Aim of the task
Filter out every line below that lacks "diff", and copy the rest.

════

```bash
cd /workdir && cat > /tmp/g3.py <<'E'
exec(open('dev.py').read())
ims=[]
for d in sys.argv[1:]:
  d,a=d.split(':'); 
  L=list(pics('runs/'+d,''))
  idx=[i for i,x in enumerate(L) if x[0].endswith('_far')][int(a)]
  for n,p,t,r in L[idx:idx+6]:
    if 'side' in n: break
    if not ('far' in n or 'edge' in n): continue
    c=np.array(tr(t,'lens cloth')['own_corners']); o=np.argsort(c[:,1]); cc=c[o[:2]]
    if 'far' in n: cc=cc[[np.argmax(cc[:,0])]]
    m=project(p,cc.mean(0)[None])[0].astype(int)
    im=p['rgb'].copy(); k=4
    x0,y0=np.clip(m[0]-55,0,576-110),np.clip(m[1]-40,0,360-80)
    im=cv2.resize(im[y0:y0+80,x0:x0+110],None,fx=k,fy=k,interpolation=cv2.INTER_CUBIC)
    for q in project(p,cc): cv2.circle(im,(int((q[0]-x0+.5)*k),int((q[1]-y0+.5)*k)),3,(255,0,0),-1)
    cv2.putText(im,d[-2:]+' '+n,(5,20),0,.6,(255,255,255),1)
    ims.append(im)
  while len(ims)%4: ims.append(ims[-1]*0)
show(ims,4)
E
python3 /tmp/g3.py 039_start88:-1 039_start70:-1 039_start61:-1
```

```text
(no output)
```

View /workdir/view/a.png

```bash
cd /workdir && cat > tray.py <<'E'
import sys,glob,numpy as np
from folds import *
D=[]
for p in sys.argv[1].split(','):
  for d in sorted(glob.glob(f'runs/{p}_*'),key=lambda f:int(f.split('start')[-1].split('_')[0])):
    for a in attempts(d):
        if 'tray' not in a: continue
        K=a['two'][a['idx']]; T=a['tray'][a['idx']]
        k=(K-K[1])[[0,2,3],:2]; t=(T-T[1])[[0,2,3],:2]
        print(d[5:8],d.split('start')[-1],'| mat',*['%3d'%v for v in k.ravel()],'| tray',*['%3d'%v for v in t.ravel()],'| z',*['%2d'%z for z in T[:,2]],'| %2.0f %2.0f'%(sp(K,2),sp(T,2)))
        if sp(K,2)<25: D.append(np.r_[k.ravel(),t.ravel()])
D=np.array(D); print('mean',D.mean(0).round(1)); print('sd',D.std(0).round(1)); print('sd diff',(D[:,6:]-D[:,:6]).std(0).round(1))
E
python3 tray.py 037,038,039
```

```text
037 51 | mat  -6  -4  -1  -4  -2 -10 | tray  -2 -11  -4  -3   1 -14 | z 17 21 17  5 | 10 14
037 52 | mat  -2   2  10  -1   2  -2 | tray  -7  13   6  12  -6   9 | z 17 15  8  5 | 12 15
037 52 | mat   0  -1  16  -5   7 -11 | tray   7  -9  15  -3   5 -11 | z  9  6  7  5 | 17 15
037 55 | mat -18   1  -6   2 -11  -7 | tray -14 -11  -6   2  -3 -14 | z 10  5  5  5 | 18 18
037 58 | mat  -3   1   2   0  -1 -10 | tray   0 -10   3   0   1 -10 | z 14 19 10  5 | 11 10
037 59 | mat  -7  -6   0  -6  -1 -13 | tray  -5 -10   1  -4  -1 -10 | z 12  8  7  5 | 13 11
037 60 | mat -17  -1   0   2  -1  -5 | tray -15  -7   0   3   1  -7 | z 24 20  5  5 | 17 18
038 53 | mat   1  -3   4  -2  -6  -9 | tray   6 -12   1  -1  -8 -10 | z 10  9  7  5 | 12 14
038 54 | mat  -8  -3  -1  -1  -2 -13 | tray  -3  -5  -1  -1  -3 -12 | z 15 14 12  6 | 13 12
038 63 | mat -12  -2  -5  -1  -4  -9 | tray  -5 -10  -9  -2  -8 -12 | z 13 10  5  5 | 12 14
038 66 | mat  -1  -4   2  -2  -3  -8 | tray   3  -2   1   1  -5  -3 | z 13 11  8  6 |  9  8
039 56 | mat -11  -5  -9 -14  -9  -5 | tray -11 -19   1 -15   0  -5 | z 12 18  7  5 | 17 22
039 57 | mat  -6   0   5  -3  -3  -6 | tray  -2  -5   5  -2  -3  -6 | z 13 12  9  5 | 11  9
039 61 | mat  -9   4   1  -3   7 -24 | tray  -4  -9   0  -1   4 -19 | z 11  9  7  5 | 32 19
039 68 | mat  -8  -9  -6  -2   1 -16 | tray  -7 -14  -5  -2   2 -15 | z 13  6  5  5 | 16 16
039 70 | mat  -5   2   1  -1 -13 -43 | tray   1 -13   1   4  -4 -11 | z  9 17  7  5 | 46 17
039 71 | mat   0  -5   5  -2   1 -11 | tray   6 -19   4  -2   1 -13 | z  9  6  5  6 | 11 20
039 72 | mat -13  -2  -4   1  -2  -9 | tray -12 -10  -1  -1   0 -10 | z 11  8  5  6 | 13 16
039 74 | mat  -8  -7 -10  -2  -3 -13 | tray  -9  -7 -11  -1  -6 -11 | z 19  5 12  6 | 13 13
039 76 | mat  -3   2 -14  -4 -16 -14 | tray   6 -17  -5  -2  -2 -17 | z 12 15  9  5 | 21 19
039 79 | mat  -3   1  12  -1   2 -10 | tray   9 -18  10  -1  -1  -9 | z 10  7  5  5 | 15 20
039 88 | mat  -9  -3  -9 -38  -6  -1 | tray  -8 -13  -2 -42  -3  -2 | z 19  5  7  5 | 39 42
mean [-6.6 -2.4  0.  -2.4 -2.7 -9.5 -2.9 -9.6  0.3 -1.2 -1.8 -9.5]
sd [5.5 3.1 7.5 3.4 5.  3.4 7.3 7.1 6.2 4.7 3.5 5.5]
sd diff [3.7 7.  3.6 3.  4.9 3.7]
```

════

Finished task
D=np.array(D); print('mean',D.mean(0).round(1)); print('sd',D.std(0).round(1)); print('sd diff',(D[:,6:]-D[:,:6]).std(0).round(1))
sd diff [3.7 7.  3.6 3.  4.9 3.7]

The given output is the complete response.